Sunderland stand firm over Bent; Villa still interested
Aston Villa will have to come up with in excess of £20million to persuade Sunderland to part company with striker Darren Bent.
The 26-year-old England international stunned Wearside when it emerged that he had submitted a written transfer request after the 1-1 derby draw with Newcastle.
Sunderland confirmed the move in a brief statement which said: "The club can confirm that it received a written transfer request from Darren Bent following Sunday's Wear-Tyne derby match."
However, Press Association Sport understands that the Black Cats have not yet accepted Bent's request, nor a bid of £18million from Aston Villa which reportedly could rise to as much as £24million.
Furthermore, it is understood that they would not even consider doing business for a man who cost them an initial £10million in August 2009 unless any offer significantly exceeded the £20million mark.

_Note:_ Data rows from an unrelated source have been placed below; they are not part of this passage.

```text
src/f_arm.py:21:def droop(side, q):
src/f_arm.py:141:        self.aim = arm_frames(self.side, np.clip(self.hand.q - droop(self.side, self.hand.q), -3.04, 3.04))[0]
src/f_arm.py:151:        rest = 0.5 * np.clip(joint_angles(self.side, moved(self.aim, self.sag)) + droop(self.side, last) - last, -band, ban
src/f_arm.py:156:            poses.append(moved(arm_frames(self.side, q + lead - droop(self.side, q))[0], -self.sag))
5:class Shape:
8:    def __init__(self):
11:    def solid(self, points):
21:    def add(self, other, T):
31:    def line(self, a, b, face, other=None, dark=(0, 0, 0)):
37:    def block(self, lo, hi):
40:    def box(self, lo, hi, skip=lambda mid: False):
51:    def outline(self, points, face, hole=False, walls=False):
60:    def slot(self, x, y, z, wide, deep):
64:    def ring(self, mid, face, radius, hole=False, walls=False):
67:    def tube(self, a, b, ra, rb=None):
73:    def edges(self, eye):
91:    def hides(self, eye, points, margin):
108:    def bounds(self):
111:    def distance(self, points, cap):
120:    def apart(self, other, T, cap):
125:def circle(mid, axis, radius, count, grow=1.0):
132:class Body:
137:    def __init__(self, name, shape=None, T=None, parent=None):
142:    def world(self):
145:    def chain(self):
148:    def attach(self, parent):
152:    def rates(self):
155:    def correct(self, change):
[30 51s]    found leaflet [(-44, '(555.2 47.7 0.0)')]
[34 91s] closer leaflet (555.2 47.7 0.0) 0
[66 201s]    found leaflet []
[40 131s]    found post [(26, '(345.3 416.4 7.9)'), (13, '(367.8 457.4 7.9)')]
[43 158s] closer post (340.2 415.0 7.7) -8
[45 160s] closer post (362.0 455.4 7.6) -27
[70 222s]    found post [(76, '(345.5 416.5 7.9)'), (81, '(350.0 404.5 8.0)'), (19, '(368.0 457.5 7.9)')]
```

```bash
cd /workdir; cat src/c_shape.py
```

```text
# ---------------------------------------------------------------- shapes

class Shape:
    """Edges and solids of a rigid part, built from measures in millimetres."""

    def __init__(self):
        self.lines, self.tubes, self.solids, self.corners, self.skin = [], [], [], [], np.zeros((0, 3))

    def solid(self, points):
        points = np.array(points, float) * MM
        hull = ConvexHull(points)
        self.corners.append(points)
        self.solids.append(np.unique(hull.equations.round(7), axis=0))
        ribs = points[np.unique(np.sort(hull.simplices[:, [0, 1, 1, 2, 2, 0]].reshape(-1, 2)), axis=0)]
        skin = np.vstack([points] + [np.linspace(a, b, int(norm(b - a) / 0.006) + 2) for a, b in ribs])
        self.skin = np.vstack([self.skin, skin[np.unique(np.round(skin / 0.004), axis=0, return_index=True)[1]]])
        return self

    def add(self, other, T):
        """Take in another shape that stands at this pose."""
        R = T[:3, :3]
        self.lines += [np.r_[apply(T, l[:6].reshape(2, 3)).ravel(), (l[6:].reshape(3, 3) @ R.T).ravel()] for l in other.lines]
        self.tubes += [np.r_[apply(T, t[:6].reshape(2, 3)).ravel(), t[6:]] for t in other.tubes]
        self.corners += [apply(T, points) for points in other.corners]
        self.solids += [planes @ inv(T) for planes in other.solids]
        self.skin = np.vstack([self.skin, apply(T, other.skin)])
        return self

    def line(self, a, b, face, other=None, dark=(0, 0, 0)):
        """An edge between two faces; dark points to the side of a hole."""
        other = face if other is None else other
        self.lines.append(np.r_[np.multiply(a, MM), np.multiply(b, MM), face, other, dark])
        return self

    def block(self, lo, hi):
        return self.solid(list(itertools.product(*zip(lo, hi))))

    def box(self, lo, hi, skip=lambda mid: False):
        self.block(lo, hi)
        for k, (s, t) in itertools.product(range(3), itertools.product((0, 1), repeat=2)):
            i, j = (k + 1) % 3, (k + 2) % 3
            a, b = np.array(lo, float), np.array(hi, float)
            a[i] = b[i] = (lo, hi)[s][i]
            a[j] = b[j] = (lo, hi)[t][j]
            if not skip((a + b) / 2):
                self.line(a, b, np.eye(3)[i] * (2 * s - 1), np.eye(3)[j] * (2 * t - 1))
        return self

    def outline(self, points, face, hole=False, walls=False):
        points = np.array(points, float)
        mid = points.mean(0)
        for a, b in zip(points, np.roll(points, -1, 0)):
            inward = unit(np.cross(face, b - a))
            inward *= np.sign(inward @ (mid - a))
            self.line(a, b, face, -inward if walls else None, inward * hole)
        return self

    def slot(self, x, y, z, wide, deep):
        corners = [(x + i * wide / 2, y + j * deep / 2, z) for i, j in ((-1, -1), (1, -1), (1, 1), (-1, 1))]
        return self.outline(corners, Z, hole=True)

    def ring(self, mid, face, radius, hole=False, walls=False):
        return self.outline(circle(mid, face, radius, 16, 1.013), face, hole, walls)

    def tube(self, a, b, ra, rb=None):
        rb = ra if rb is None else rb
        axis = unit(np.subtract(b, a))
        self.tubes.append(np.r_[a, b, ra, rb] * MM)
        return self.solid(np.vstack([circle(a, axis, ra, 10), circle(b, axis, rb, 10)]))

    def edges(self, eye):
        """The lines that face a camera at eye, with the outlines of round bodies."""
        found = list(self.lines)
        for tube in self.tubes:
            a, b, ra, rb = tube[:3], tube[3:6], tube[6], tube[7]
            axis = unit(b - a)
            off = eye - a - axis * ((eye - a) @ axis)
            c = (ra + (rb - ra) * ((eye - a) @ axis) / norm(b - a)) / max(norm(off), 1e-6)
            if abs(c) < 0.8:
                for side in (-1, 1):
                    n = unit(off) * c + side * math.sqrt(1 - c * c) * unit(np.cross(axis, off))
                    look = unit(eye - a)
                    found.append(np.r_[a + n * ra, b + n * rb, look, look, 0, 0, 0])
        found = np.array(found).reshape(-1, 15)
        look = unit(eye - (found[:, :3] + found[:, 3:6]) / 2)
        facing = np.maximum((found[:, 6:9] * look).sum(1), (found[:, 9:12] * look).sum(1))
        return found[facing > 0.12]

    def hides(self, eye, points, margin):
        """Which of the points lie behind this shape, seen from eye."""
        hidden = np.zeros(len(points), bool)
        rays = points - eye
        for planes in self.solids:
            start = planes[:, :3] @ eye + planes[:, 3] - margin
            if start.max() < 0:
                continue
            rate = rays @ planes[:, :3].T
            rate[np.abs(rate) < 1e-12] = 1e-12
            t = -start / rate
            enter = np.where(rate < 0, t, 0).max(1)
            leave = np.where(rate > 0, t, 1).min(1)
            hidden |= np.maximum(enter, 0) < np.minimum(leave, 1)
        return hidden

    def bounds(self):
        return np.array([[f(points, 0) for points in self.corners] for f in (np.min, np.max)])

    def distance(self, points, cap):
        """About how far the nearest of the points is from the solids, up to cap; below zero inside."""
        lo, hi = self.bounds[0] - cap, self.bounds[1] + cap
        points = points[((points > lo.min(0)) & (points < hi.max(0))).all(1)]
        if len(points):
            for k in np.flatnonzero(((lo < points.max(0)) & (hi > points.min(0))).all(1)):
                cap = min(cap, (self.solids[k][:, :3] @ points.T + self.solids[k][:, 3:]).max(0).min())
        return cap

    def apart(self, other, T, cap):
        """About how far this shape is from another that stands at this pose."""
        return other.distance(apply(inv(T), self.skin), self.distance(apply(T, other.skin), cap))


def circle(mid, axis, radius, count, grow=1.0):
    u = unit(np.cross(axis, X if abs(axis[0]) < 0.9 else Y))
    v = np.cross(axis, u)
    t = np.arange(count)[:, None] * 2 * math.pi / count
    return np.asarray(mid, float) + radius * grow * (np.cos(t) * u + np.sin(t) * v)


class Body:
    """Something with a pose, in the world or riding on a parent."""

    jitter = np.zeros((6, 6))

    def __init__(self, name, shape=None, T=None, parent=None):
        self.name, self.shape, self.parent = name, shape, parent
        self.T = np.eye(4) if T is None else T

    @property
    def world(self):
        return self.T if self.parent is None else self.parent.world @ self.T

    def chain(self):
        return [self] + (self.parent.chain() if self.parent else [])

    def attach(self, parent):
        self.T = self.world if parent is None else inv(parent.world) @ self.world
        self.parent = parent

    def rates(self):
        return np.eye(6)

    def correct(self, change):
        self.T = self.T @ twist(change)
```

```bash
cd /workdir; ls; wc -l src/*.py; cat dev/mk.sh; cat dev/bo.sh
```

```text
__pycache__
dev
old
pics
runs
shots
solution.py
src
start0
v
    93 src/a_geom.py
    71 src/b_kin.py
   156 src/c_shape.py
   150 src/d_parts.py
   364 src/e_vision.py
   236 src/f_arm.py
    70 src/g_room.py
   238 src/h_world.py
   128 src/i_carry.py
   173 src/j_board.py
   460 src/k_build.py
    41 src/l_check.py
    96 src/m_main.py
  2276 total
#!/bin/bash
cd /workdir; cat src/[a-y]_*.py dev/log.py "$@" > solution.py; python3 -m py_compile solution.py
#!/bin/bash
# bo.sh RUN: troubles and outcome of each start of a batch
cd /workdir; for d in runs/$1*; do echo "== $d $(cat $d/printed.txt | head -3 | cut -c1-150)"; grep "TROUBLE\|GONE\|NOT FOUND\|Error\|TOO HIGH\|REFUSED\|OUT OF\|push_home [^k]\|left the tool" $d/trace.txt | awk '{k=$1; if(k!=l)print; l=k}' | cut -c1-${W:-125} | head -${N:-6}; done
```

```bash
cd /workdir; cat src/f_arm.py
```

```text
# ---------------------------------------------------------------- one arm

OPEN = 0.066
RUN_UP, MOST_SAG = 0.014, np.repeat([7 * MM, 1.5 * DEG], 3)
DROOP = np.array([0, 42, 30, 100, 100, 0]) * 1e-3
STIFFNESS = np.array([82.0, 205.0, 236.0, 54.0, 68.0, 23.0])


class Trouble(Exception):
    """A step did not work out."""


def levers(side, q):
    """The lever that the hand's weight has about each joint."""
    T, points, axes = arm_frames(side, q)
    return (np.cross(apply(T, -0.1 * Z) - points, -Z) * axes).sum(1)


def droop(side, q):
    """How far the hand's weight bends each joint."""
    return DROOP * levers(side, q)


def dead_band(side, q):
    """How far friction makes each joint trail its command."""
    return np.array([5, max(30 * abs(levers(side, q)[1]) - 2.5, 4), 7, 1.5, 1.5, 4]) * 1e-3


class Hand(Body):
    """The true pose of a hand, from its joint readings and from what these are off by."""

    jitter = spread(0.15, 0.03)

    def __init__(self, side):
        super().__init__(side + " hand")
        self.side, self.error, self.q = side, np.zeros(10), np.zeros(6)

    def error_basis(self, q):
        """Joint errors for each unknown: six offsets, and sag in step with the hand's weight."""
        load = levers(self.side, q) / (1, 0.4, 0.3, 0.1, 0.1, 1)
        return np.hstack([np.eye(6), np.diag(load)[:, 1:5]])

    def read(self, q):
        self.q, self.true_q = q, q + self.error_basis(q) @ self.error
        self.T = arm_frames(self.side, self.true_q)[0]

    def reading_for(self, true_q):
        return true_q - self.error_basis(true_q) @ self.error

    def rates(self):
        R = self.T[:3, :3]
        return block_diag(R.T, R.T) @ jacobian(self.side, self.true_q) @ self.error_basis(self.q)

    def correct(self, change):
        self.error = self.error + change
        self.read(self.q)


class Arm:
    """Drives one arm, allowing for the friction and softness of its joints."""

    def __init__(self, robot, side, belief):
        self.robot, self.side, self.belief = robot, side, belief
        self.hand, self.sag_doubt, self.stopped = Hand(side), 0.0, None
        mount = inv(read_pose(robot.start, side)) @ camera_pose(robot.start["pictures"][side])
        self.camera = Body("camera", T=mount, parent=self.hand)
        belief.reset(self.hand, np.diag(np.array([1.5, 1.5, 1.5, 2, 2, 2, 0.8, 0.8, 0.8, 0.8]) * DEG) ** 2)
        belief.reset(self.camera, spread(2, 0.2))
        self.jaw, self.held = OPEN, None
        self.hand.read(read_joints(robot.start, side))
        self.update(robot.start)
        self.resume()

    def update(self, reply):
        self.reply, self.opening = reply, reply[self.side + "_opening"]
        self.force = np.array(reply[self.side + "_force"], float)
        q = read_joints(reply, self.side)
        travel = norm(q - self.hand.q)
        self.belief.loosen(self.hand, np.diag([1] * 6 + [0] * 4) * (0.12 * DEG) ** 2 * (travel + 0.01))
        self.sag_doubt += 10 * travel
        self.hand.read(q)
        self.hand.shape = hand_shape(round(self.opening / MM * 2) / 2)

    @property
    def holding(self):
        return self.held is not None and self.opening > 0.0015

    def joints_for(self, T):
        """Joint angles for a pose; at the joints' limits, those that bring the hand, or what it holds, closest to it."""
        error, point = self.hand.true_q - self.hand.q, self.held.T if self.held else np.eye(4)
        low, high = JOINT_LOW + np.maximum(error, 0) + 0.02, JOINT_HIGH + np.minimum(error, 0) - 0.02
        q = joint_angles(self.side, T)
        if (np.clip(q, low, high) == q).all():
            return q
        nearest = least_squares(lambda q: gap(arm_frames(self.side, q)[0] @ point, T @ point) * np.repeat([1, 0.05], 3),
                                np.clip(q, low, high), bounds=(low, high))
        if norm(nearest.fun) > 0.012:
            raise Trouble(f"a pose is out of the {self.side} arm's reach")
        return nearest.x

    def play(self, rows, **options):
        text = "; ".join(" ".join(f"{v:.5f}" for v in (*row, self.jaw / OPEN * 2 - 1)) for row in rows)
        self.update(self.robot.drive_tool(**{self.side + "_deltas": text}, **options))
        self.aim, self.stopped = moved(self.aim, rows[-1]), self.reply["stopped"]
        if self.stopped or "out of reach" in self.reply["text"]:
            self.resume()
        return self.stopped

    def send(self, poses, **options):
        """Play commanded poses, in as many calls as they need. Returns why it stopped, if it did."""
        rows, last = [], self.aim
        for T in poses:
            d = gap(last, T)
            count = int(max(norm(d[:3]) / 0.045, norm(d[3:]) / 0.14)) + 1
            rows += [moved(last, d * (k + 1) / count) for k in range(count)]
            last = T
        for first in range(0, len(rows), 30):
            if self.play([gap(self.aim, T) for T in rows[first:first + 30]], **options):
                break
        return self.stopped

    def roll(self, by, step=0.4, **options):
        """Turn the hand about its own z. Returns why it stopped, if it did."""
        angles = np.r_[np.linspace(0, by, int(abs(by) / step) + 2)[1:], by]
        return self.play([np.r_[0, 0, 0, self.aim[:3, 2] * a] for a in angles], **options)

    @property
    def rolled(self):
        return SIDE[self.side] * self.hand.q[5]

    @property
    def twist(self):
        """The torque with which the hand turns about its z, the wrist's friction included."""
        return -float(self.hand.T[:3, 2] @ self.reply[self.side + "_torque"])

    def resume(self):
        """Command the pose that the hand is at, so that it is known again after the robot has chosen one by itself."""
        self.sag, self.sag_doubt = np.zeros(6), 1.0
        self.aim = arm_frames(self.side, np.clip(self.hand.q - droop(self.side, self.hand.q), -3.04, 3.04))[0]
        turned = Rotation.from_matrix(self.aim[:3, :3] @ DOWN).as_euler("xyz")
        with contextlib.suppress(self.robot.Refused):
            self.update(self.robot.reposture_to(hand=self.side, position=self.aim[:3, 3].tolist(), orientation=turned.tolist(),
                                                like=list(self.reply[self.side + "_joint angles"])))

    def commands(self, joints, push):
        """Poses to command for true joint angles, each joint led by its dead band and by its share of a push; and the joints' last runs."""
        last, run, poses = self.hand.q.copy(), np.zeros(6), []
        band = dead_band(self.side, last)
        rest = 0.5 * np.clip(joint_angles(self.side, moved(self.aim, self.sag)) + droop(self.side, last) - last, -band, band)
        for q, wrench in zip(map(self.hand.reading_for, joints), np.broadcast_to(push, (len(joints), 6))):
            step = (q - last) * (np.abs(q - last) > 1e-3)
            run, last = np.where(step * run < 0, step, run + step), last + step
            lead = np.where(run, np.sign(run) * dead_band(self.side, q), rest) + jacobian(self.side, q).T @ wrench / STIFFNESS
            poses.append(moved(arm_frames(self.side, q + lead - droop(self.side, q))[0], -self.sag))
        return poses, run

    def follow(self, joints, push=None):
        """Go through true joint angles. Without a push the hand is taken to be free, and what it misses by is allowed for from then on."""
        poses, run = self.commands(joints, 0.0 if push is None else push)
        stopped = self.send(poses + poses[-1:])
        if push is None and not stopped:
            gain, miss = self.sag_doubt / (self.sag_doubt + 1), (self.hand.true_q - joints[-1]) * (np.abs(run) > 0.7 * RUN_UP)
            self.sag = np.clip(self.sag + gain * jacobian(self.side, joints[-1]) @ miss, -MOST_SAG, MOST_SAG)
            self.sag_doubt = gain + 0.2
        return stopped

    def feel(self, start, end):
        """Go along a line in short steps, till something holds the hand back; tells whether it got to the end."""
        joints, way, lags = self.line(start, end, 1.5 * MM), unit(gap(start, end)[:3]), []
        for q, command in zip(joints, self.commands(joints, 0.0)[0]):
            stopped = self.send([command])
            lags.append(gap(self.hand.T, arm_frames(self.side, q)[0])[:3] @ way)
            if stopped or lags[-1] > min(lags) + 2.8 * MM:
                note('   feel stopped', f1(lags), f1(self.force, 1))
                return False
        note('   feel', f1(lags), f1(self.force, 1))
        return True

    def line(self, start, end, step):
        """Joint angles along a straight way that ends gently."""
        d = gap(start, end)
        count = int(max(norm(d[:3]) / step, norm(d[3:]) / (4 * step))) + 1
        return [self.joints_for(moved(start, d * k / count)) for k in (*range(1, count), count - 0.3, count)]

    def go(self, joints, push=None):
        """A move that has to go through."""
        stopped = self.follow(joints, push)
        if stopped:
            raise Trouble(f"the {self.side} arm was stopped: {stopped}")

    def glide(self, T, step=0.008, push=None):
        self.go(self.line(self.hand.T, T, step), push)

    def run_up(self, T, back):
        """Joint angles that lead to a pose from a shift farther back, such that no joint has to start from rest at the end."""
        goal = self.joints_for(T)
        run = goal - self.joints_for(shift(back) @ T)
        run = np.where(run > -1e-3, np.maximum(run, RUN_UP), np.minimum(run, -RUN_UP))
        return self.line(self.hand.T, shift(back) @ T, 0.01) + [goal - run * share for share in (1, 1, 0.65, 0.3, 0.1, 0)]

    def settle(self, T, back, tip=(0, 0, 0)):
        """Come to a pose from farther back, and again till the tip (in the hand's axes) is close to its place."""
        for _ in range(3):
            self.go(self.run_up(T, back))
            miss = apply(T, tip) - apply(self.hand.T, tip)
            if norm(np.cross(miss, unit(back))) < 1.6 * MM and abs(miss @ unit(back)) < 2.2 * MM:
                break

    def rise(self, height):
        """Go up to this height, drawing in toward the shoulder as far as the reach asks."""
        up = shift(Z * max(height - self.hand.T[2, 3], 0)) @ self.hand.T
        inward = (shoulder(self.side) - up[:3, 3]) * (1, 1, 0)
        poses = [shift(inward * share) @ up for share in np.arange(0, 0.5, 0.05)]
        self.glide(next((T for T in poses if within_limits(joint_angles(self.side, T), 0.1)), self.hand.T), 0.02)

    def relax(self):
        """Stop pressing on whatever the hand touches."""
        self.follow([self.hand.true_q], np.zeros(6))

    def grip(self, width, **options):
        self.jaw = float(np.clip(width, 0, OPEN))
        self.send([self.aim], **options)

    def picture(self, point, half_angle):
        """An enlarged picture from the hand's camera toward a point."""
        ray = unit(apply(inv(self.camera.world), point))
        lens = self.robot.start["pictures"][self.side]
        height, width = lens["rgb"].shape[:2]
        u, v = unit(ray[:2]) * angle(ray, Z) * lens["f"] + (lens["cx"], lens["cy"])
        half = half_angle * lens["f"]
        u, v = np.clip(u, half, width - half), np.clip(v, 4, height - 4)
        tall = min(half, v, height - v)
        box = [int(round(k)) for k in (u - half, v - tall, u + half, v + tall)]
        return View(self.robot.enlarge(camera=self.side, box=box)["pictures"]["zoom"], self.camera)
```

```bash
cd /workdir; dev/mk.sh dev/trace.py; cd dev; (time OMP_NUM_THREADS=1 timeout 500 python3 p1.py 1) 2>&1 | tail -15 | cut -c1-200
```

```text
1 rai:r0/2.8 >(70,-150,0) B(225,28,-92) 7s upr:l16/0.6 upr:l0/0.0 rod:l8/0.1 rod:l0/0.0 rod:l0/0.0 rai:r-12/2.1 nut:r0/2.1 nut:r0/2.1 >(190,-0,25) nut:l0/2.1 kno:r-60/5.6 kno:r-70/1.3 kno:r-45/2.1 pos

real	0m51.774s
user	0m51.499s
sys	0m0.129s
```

Manager Steve Bruce had predicted that the January transfer window would pass without major incident on Wearside, with some of the players who have spent the first half of the season out on loan possibly leaving for good while he attempted to strengthen his hand with a couple of loan signings.
He has played down speculation linking him with the likes of Adam Johnson, Charles N'Zogbia and Stewart Downing, all players in whom he has more than a passing interest - and it is understood that the Villa winger has not been offered to him as part of the bid currently on the table - while he has dismissed reports he will try to sign Michael Owen from Manchester United.
However, Bruce has been rocked by Bent's decision to submit a transfer request, and not for the first time. It is believed the former Ipswich, Charlton and Tottenham striker asked for a move during the summer, but the club managed to persuade him to stay and also keep the news under wraps.
The Black Cats were considering their options as they weighed up whether to cash in on last season's leading scorer, or to hold him to the remaining two years of his contract.
But what is certain is that, if they do decide to let him leave, they will not accept anything less than their valuation of him.